A new Bill to replace the Human Fertilisation and Embryology Act 1990 is passing through the UK Houses of Parliament at the moment. One particular clause raises a controversial issue regarding preferences of certain kinds of persons or potential persons. Clause 14, section 4, number 9 (Lines 23-30, Page 10) states:
(a) a serious physical or mental disability,
(b) a serious illness, or
(c) any other serious medical condition, must not be preferred to those that are not known to have such an abnormality'.
One might assume that a condition like deafness would not fall into the category of 'serious illness' as given above. However, according to the Explanatory Notes to the Bill (no 109) this clause has been added to prevent 'the positive selection of deaf donors in order [to] deliberately...result in a deaf child.' This was further supported by Baroness Deech's comments in the House of Lords that one outcome of this clause would be that deaf parents could not use PGD to select embryos with the genes for deafness.
On 23 December 2007, an article in the Times newspaper entitled 'Deaf Demand Right to Designer Deaf Children' reported opposition to Clause 14 in the British Deaf (see Note 1) community ranging from the Royal National Institute for Deaf and Hard of Hearing People to the British Deaf Association. The article provoked a firestorm of responses, most of which decried the immorality of designing babies with disabilities. However, the primary concern of the Deaf community regards the Bill's language and intent.
The real issue here is not designer babies, but reproductive liberty, which includes the right of the potential parents to select intact embryos created from their own unaltered genetic material for implantation. If passed with the above wording, the Bill would make it illegal for a deaf adult to donate gametes for IVF (they must not be 'preferred' to a hearing person) and one would assume this includes donating to their close relatives. It would also make it illegal for deaf parents, using PGD, to implant embryos with the genes for deafness if there are available 'hearing' embryos (the deaf embryo must not be 'preferred' to a hearing one).

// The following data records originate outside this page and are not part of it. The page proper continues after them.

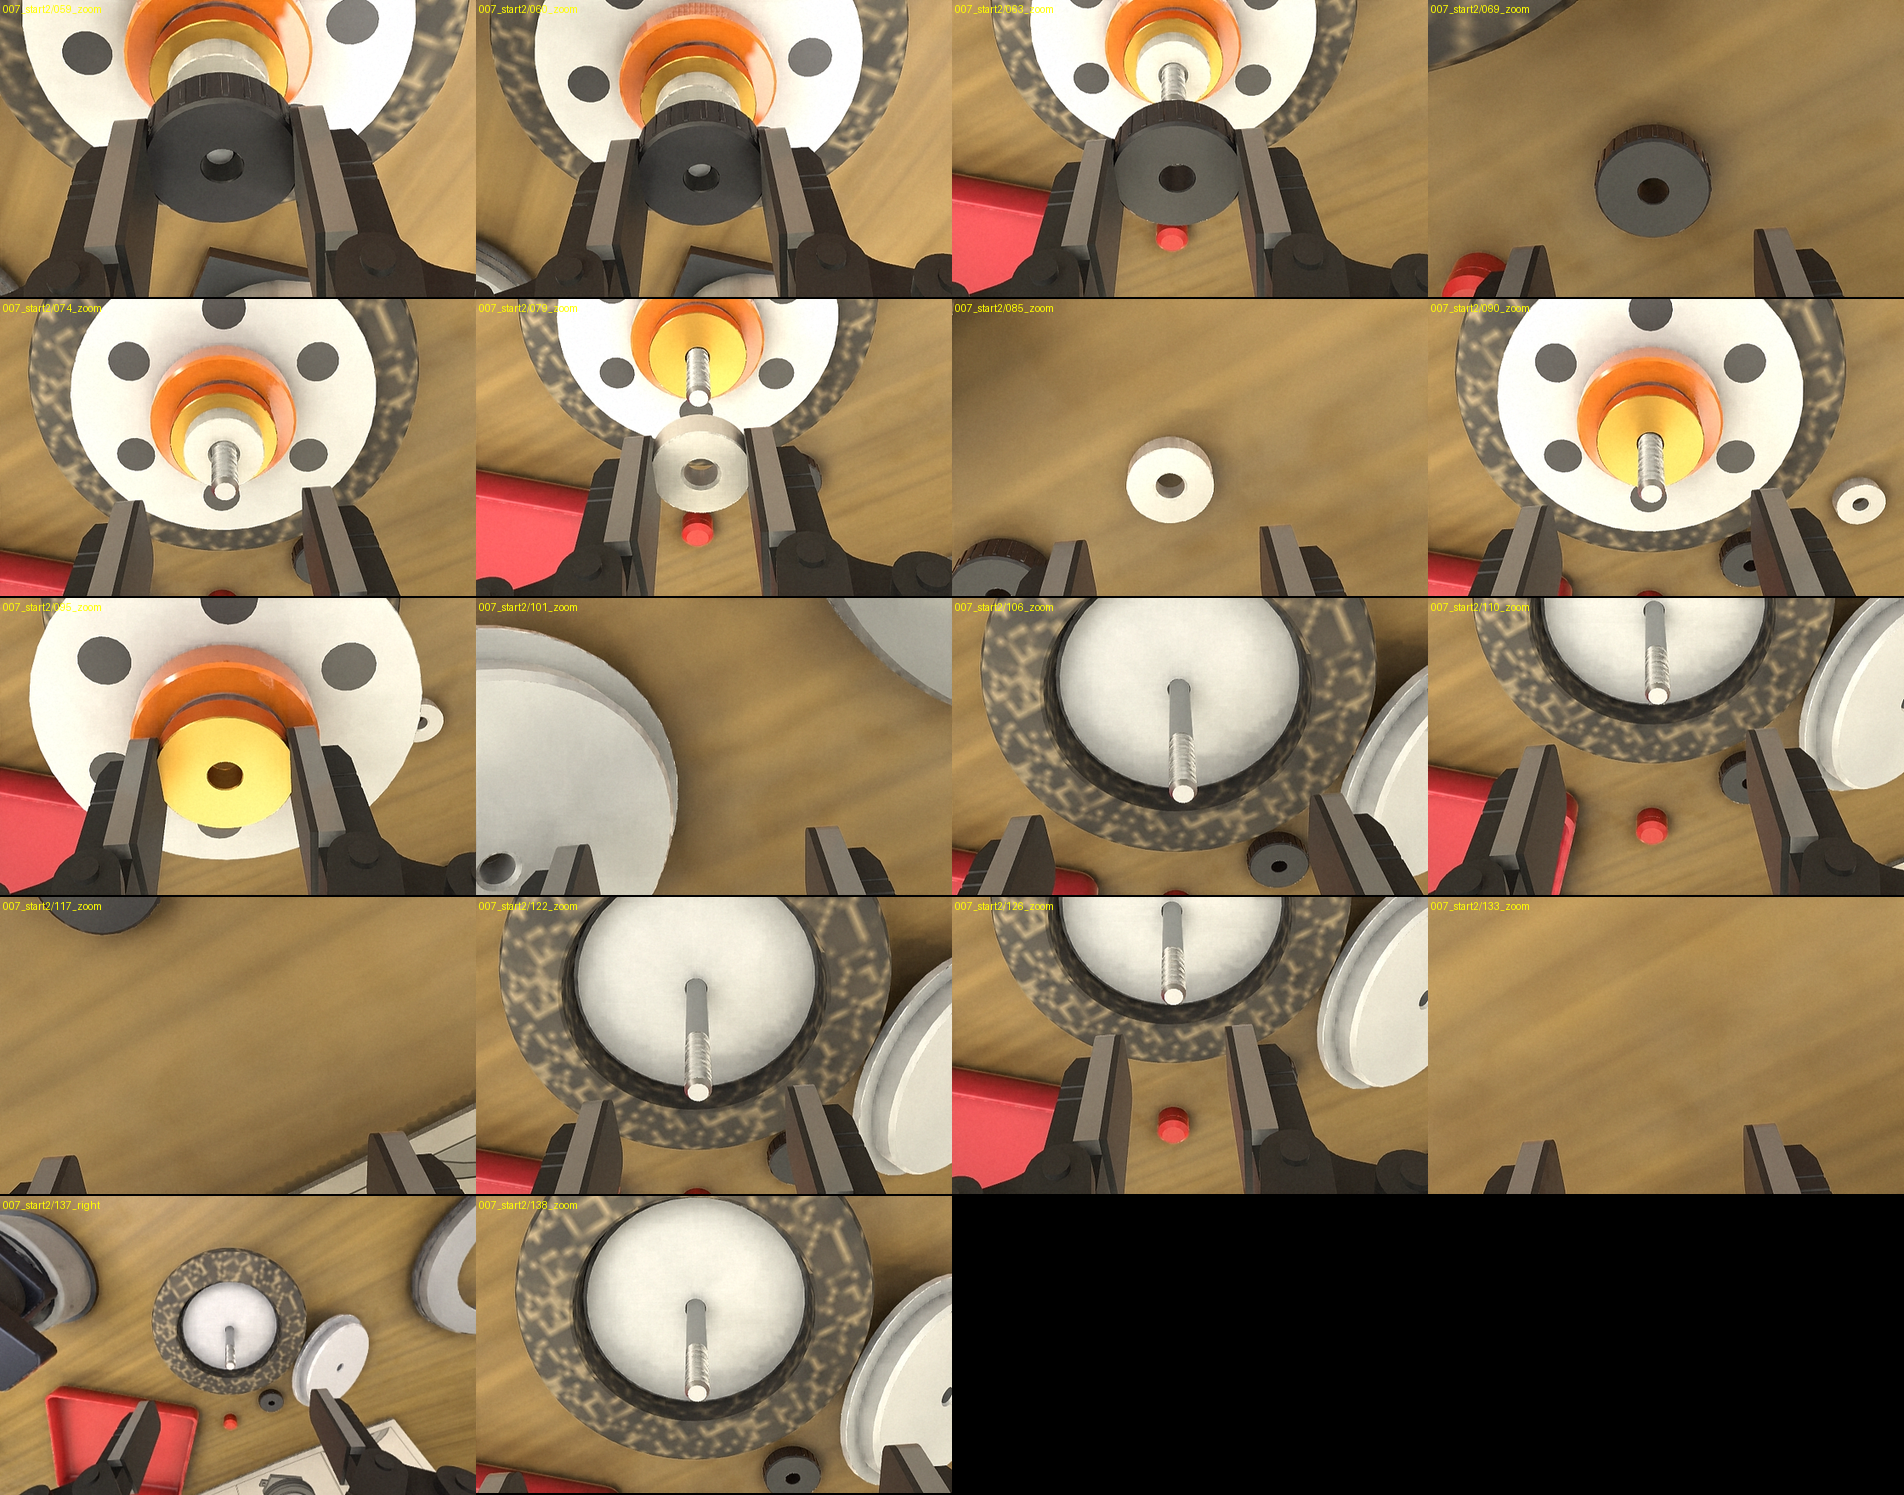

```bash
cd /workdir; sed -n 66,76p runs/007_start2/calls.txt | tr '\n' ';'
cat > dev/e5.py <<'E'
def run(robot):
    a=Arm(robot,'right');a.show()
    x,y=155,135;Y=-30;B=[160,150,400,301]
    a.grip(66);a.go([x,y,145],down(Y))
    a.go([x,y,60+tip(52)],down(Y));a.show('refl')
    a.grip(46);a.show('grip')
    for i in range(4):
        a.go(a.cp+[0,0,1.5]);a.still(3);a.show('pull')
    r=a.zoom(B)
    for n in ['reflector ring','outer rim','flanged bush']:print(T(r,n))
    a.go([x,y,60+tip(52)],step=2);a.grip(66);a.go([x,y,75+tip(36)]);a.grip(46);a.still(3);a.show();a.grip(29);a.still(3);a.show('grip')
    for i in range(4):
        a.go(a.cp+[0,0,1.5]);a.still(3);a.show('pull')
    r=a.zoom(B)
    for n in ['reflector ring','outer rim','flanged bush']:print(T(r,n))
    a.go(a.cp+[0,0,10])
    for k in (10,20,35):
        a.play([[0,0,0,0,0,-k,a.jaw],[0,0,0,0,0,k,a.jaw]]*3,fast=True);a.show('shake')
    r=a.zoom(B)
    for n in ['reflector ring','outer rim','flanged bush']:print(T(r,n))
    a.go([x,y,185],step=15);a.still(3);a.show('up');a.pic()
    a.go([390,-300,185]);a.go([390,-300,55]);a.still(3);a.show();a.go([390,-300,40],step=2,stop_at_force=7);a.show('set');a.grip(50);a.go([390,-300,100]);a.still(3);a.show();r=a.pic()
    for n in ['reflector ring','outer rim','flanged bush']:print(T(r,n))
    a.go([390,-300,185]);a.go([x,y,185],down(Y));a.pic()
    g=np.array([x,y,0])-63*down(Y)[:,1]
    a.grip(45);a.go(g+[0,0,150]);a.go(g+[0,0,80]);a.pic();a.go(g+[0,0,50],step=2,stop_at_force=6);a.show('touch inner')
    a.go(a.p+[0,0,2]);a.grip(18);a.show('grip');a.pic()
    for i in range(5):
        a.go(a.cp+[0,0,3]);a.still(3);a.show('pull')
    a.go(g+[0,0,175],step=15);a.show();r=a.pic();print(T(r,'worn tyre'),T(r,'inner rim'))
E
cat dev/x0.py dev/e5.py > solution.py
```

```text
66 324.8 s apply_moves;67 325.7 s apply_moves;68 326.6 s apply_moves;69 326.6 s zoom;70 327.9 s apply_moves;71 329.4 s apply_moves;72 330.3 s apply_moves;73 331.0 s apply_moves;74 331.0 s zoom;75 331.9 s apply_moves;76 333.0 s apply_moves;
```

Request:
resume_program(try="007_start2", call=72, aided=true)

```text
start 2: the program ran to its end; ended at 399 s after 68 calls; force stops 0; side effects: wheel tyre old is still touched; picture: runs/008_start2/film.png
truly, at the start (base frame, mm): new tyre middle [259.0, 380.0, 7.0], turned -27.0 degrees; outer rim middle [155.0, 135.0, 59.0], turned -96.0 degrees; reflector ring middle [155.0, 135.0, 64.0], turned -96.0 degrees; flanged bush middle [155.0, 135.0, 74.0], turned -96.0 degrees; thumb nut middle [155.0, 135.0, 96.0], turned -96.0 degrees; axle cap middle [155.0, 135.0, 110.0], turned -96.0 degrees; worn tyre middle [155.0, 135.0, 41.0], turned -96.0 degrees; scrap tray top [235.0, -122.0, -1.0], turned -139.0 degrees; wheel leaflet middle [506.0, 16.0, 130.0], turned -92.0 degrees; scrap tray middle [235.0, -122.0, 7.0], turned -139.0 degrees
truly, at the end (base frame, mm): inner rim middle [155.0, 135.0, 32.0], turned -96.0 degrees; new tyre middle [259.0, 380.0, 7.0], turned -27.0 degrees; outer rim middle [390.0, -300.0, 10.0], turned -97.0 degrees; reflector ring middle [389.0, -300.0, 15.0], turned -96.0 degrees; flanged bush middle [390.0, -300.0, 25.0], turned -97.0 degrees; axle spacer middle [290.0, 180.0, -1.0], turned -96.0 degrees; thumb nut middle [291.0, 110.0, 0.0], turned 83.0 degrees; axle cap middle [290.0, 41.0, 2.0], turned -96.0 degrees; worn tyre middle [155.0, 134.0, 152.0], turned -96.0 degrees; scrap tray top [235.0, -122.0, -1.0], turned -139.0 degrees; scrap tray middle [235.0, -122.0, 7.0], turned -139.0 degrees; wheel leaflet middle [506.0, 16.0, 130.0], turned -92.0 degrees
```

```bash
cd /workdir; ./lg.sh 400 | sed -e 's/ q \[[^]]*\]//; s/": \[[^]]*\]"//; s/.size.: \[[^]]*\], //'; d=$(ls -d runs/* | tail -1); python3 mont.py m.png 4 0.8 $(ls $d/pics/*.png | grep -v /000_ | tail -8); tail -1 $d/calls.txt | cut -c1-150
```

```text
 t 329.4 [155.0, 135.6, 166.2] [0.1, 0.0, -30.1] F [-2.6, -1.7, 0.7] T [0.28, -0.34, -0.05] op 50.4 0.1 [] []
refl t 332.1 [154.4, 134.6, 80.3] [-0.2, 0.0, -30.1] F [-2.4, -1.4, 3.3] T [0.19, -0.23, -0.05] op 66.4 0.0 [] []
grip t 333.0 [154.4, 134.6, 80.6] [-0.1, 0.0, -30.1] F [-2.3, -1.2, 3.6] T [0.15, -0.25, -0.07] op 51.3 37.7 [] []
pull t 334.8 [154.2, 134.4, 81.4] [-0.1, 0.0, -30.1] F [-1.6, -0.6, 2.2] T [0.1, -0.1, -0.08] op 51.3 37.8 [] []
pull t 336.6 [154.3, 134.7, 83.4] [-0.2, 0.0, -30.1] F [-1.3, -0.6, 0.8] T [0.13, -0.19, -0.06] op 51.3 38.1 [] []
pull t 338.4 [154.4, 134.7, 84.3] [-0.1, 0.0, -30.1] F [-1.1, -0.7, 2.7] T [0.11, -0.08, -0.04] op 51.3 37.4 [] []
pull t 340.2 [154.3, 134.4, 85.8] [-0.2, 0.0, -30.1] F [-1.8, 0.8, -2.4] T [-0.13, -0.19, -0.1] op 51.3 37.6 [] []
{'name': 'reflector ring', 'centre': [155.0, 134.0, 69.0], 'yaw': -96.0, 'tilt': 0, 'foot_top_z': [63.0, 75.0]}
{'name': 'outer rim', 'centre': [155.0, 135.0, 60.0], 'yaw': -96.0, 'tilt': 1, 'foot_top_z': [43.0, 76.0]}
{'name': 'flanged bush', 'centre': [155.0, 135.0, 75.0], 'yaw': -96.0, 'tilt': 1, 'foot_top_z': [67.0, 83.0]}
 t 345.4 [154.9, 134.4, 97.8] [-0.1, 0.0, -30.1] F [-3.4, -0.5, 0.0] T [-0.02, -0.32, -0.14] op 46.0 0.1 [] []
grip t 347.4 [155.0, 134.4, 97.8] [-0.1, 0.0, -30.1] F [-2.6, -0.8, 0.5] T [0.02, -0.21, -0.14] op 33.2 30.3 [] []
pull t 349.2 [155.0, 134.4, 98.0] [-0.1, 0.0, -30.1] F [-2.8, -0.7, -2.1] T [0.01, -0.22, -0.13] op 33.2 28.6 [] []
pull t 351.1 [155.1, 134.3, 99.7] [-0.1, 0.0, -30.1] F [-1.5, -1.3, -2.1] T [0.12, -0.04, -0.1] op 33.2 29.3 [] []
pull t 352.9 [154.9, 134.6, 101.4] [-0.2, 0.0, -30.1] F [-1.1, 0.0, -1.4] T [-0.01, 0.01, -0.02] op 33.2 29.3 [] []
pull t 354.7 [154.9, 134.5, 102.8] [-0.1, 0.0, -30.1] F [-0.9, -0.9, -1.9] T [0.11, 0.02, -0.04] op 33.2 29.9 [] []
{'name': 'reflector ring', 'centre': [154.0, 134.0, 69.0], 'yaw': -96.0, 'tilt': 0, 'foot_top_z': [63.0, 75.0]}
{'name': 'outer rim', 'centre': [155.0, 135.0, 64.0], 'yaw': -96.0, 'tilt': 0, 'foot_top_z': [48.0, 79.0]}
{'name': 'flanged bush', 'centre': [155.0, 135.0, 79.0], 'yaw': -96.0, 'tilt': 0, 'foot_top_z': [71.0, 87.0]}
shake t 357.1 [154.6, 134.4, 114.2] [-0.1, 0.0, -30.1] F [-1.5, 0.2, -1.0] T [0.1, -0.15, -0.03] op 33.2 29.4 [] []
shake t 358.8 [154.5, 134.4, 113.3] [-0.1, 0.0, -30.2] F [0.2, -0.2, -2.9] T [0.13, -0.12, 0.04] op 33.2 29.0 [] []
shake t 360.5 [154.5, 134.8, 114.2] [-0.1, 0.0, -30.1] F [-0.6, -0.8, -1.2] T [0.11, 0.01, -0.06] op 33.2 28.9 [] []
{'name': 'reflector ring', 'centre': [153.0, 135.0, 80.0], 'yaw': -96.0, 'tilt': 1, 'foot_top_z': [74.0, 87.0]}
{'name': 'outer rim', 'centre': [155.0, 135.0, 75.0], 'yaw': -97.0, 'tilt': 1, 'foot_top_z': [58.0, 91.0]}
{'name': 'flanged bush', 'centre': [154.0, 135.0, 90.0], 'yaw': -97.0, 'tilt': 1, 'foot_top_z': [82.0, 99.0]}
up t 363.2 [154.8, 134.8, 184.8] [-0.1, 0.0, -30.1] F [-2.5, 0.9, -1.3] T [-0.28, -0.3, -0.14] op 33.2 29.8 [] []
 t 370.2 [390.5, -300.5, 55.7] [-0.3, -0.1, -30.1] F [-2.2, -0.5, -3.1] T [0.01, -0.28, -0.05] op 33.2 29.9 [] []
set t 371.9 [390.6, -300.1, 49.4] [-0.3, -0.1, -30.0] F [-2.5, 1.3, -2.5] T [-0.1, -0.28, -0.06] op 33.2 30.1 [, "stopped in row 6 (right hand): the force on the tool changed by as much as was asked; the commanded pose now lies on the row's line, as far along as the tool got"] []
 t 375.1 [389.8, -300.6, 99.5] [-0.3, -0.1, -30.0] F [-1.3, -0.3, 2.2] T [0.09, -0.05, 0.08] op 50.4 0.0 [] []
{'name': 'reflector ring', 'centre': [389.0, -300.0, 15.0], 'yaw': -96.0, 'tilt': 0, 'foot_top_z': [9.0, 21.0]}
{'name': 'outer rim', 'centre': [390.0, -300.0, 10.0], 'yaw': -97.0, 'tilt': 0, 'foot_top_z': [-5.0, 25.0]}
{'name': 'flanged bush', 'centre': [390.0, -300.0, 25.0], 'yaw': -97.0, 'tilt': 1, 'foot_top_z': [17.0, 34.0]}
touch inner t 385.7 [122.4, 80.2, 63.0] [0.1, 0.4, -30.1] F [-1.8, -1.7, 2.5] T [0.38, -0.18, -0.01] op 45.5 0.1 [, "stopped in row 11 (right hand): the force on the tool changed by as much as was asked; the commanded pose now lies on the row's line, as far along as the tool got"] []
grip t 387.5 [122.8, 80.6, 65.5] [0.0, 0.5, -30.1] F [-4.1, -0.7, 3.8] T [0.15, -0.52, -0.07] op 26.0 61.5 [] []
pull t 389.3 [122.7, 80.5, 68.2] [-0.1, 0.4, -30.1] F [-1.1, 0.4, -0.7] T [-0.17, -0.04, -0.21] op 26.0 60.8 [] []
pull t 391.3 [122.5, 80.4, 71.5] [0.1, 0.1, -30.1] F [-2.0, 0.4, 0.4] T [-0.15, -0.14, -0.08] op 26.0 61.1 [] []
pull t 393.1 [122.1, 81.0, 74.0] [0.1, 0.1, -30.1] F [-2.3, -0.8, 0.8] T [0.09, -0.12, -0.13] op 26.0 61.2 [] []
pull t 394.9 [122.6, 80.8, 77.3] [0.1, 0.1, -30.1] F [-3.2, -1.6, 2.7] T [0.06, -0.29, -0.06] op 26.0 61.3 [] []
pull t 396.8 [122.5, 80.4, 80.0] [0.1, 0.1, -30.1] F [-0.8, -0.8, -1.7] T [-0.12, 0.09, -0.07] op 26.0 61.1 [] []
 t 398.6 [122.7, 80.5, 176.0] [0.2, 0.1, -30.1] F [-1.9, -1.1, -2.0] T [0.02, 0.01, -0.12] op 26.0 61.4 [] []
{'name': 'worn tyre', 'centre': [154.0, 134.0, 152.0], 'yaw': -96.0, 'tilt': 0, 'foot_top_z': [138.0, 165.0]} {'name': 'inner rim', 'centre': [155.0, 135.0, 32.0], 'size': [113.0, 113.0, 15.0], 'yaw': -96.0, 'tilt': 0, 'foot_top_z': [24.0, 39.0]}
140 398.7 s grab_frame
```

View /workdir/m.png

Actively using genetic technology to enable a deaf couple to have deaf children is controversial. It is also likely to only be considered by a very small number of people. Indeed, research from both the UK and US which ascertained the attitudes of deaf people showed that very few would be interested in using genetic technology in this way; this is also supported in practice. This poses the question of whether it is necessary to legislate against something that is very unlikely to happen and for which guidelines already exist.
Clause 14 is being seen as discriminatory against the equal rights of Deaf people. The wording of the Bill pitches one group of people (deaf) against another (hearing) by creating a value judgement which implies that deaf people are not to be valued as hearing people are and the same for their embryos. The majority (hearing) population's perception of deafness is therefore prevailing in an issue which has implications predominantly for the minority group whose perspective is not legitimized. This contradicts the attempts by the UK government to recognise the equal status of the Deaf Community a) in policy, e.g. through recognition of British Sign Language as a UK language in 2003 and b) in law, through the protection of the equal rights of deaf people (Human Rights Act 1998).
A second area of confusion is the language of Clause 14, the scope of which is wide-ranging and therefore, potentially, a matter of concern for all persons. As it is written, the class of people 'known to have a gene, chromosome or mitochondrion abnormality involving a significant risk' is changing rapidly as research scientists acquire more knowledge about human genomics. Second, the ambiguity of the phrase 'significant risk' is troubling; coupling this concept with the other ambiguous concepts of 'serious disability, illness or medical condition' leaves considerable room for interpretation, and could ultimately apply to a large number of people in the general population, perhaps even a majority. This room for interpretation is appropriate within guidelines, but the argument for taking this out of the context of a private decision between potential parents and their doctors and placing it within primary legislation is much less persuasive.
Several ethical and professional issues are raised here: namely, questions about what counts as a serious abnormality and who should decide how people are permitted to reproduce. There are many areas of the proposed Bill which are seen as valuable and timely, but it is argued by a sizeable and diverse group that this section of Clause 14 should be amended or omitted from the Human Fertilisation Embryology Bill. For more information on the Deaf campaign against the Bill see www.StopEugenics.org.uk.
1) It is usual for 'deaf' (lowercase d) to refer to a medical definition of hearing loss and 'Deaf' (capital D) to refer to those people who regard their deafness as a linguistic and cultural difference rather than a disability. Unless the authors are specifically referring to the latter group (i.e. Deaf community), for ease of reading, deaf (lowercase d) is used generically and covers all perspectives of deafness.